Monsieur le Président,
La société Carthagea développe en Tunisie, depuis le 1er octobre 2016, un concept innovant de prise en charge des personnes âgées dépendantes ou souffrant de maladies neurovégétatives comme l’Alzheimer, Parkinson, etc.
Alors qu’en Europe ces personnes sont hébergées dans des bâtiments dédiés, plus ou moins beaux et spacieux, dans des zones urbaines, et avec un manque flagrant de personnel, la Tunisie s’illustre par une approche beaucoup plus humaine, avec un ratio de personnel inédit d’une aide-soignante par résident, contre un pour 10/15 en Europe.
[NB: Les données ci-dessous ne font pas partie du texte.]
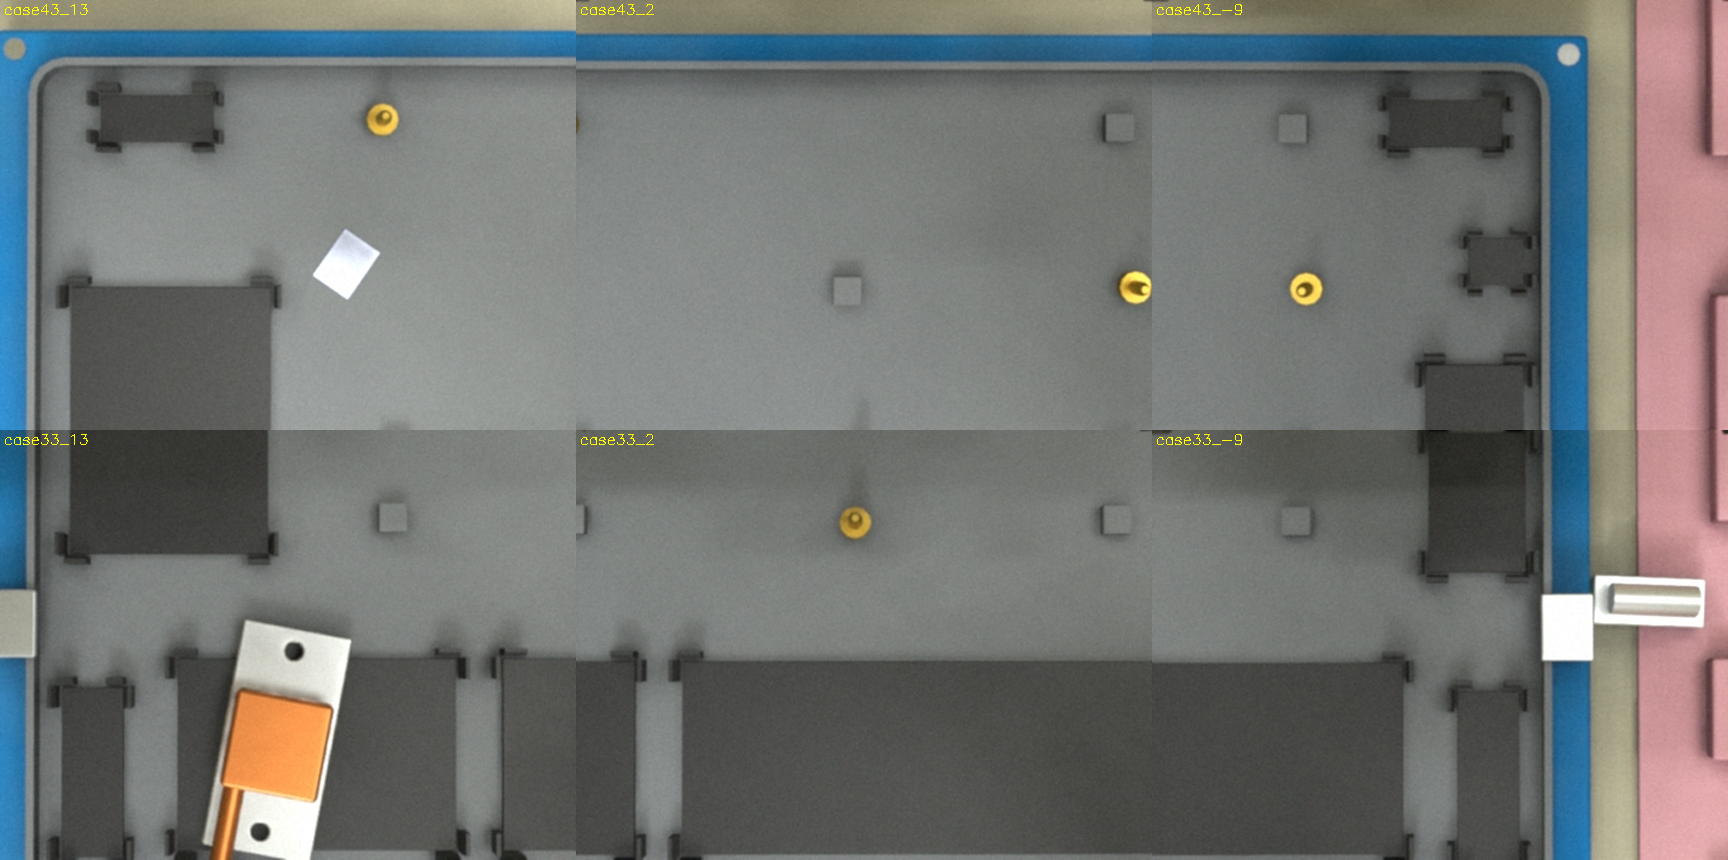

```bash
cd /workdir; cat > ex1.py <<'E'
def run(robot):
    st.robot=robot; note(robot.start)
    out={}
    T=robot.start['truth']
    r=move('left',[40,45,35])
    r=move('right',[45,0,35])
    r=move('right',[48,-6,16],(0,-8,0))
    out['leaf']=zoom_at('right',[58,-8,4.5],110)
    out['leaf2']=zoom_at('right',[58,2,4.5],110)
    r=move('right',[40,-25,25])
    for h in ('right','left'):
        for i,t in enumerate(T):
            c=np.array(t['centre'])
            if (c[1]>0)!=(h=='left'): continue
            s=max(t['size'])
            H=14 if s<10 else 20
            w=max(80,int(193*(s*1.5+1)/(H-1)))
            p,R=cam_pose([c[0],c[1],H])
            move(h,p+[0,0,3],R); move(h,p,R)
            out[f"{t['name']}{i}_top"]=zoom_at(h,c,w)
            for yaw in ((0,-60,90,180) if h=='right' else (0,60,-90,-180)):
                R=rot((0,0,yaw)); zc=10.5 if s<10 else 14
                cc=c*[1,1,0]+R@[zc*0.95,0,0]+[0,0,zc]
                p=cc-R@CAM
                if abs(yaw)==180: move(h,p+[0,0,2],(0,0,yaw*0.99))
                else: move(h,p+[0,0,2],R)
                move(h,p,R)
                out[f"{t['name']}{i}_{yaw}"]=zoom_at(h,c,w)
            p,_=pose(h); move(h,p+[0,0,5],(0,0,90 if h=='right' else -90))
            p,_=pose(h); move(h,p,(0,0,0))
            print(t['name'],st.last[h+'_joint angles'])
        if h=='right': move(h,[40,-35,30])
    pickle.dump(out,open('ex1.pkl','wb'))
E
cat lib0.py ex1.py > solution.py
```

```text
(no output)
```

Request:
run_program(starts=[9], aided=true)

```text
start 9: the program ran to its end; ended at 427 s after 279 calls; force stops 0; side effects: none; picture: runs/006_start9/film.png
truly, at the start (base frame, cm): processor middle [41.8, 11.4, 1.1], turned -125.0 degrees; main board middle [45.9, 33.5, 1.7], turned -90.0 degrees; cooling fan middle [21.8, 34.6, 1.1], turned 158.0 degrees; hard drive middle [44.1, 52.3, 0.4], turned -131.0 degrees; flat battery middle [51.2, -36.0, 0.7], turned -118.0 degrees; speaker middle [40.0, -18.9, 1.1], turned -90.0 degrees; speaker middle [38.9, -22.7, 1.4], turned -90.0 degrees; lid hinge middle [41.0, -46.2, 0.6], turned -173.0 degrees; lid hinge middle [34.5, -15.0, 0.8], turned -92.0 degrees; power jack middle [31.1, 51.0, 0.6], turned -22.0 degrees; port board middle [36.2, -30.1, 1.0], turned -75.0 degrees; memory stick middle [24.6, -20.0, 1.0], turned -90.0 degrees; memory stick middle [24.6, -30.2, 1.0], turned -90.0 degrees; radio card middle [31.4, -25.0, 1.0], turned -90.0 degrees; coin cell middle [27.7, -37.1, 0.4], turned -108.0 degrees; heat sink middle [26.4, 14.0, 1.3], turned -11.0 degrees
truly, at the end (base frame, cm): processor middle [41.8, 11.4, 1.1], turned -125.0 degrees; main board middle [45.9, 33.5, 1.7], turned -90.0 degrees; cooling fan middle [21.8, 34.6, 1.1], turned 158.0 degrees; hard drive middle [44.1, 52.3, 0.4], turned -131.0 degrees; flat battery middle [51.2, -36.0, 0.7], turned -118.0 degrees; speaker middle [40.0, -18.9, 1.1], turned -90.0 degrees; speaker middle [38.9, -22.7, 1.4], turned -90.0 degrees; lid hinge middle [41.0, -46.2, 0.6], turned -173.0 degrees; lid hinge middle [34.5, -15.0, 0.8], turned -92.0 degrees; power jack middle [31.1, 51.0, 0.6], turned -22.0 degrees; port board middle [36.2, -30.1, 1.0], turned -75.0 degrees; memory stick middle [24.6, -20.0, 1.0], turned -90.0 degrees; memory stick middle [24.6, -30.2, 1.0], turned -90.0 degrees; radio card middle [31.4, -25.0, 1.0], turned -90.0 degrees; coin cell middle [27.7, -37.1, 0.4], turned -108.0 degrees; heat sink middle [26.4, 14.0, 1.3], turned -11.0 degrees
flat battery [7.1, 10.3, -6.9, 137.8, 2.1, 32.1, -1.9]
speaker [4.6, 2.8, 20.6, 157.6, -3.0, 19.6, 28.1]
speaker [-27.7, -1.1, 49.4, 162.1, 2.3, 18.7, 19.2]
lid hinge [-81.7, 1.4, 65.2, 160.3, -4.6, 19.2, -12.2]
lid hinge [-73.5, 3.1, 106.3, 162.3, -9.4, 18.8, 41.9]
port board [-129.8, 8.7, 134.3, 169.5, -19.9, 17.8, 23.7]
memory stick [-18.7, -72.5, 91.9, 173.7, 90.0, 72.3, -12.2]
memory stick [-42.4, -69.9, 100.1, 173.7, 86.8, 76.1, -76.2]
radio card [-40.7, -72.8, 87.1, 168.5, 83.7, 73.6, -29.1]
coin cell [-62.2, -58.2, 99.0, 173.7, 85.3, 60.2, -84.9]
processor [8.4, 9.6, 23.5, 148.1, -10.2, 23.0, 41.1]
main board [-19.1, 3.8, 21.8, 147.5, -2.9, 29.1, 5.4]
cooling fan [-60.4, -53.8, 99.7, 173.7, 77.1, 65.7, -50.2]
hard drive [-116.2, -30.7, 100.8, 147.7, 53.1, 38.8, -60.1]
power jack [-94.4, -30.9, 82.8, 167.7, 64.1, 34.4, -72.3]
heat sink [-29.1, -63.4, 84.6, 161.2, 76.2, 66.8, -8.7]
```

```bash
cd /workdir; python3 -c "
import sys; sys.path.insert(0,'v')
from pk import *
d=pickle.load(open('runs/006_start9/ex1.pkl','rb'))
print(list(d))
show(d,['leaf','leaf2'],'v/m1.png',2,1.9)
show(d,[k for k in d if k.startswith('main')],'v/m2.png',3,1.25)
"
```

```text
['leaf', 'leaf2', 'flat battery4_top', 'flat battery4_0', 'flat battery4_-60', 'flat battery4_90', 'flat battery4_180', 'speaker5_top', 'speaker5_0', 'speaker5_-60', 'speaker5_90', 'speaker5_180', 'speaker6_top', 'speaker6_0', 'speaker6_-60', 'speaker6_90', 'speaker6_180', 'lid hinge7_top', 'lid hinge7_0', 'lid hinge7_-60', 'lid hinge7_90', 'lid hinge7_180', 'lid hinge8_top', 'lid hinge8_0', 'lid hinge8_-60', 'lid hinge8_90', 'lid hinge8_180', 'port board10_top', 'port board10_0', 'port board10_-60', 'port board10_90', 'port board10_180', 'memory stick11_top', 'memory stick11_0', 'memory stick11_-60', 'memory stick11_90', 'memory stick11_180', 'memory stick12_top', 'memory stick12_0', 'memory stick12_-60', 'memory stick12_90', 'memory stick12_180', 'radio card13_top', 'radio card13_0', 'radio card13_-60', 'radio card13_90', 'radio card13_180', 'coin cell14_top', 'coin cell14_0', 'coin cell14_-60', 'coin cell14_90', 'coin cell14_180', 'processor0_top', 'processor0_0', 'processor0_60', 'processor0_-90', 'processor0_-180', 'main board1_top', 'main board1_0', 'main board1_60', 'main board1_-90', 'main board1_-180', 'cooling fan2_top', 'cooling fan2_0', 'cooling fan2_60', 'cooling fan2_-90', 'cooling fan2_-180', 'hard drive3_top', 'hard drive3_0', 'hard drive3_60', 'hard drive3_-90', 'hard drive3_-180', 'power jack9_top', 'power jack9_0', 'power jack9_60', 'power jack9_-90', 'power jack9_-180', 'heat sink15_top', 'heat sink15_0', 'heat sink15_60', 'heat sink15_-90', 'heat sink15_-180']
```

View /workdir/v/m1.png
Les résidents sont hébergés dans des établissements hôteliers, ce qui constitue à ce jour un modèle unique au monde que beaucoup nous envient et qui contribue à remplir les hôtels, notamment lors des périodes creuses.
Notre société a réalisé quatre premières mondiales en Tunisie et a fait l’objet de neuf reportages TV ainsi que d’une centaine d’articles de presse, tous élogieux et avec une réelle mise en valeur du pays.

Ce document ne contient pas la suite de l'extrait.